The AGM-158 JASSM — Joint Air-to-Surface Standoff Missile — is the weapon that allows American fighters and bombers to kill targets they cannot safely approach. Built by Lockheed Martin, the JASSM is a stealthy, precision-guided cruise missile designed to be launched from beyond the range of enemy air defenses, fly autonomously to its target using GPS and an infrared seeker, and penetrate hardened facilities with a 450-pound warhead. The extended-range JASSM-ER variant can strike targets 575 miles from the launch aircraft. At roughly $1.3 million per round — less than a Tomahawk and a fraction of the cost of losing a manned aircraft — the JASSM has become the single most important standoff weapon in the American arsenal.
Why Standoff Matters
Modern integrated air defense systems — the Russian S-300 and S-400, and increasingly Chinese systems — can engage aircraft at ranges exceeding 200 miles. Any fighter or bomber that enters that engagement envelope risks being shot down before it can deliver its weapons. For decades, the solution was to suppress enemy air defenses first — sending specialized aircraft to destroy radar sites and missile launchers before the strike package could safely pass through.

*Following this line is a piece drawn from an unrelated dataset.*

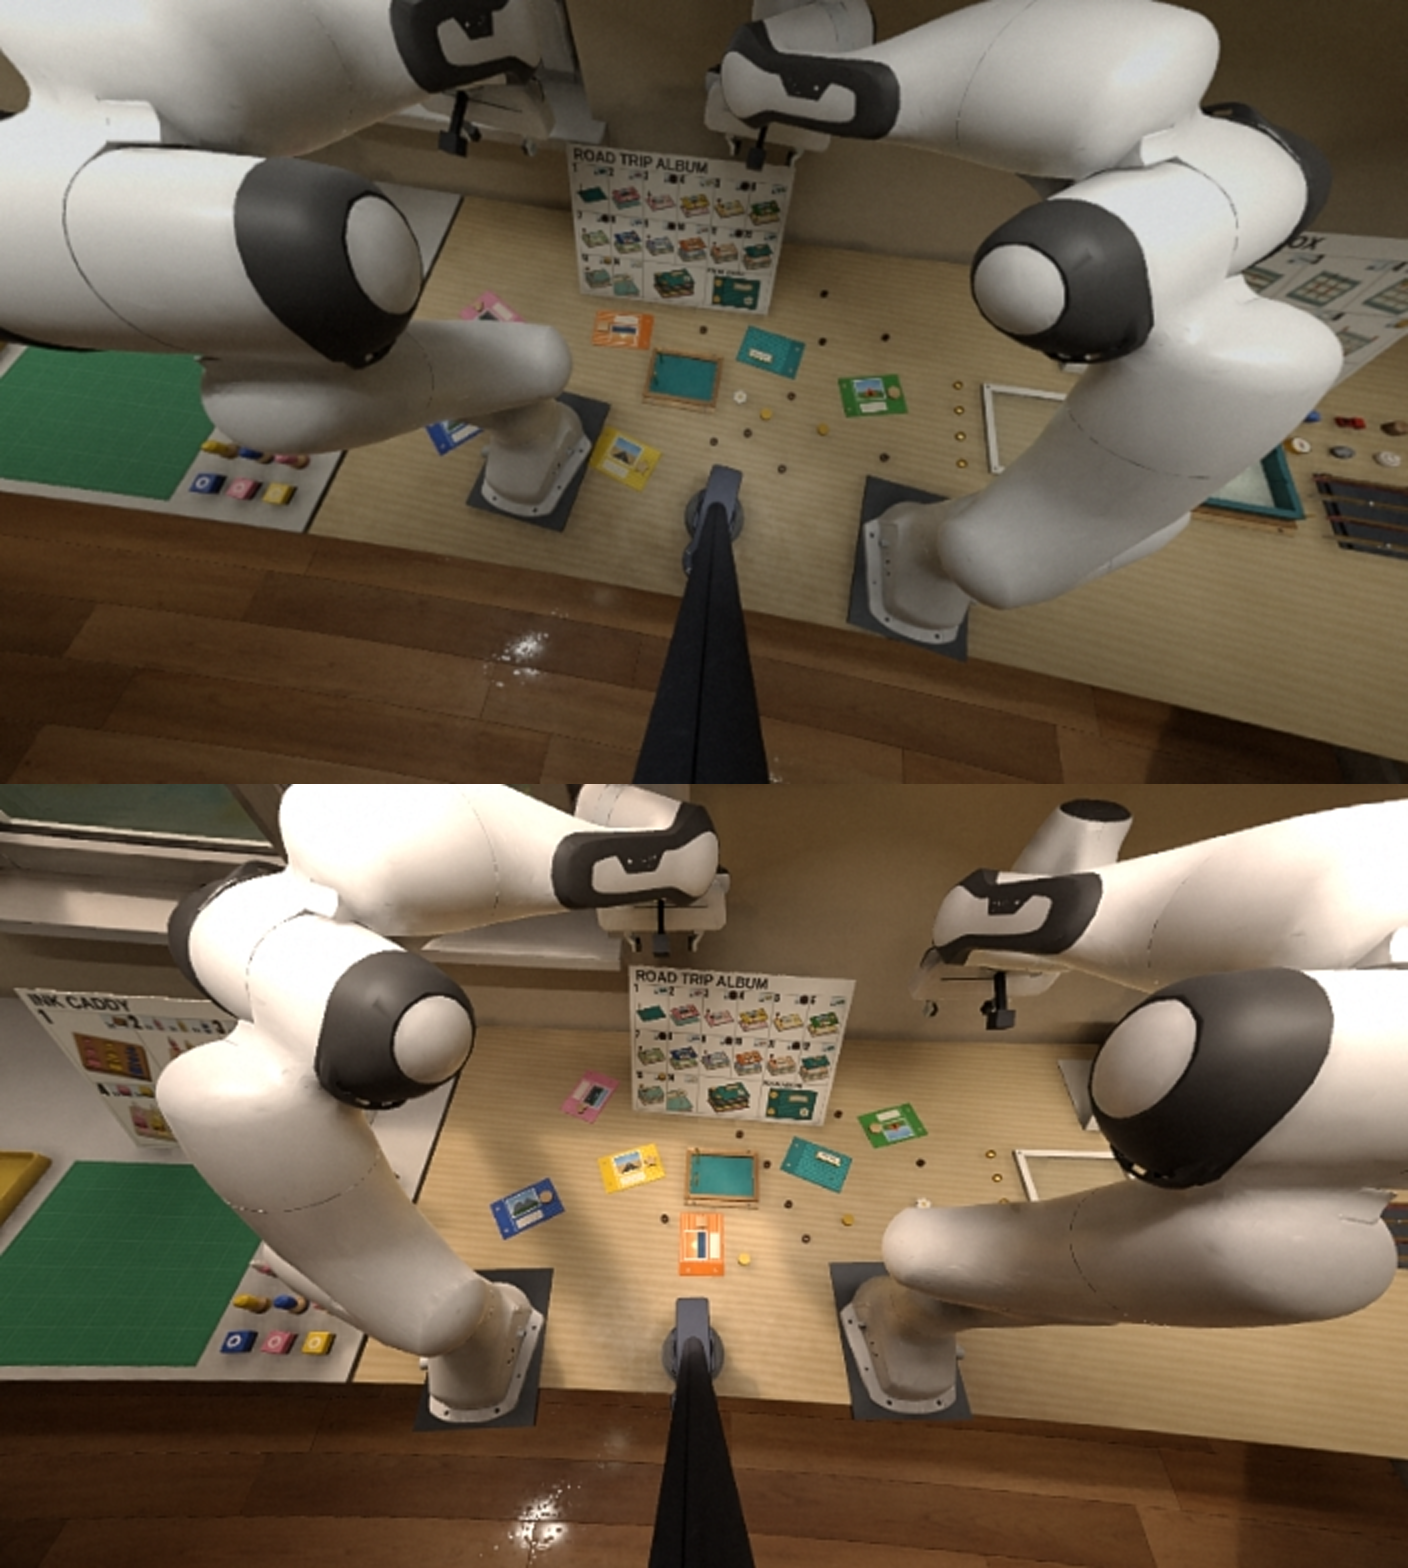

The JASSM offers a different solution: don't enter the envelope at all. A B-1B Lancer carrying 24 JASSMs internally can launch its entire payload from 575 miles away, well outside the range of any current air defense system. The missiles fly autonomously to their targets while the bomber turns for home. No crew is put at risk. No suppression of enemy air defenses is required. The JASSM turns every capable launch platform into a standoff strike aircraft.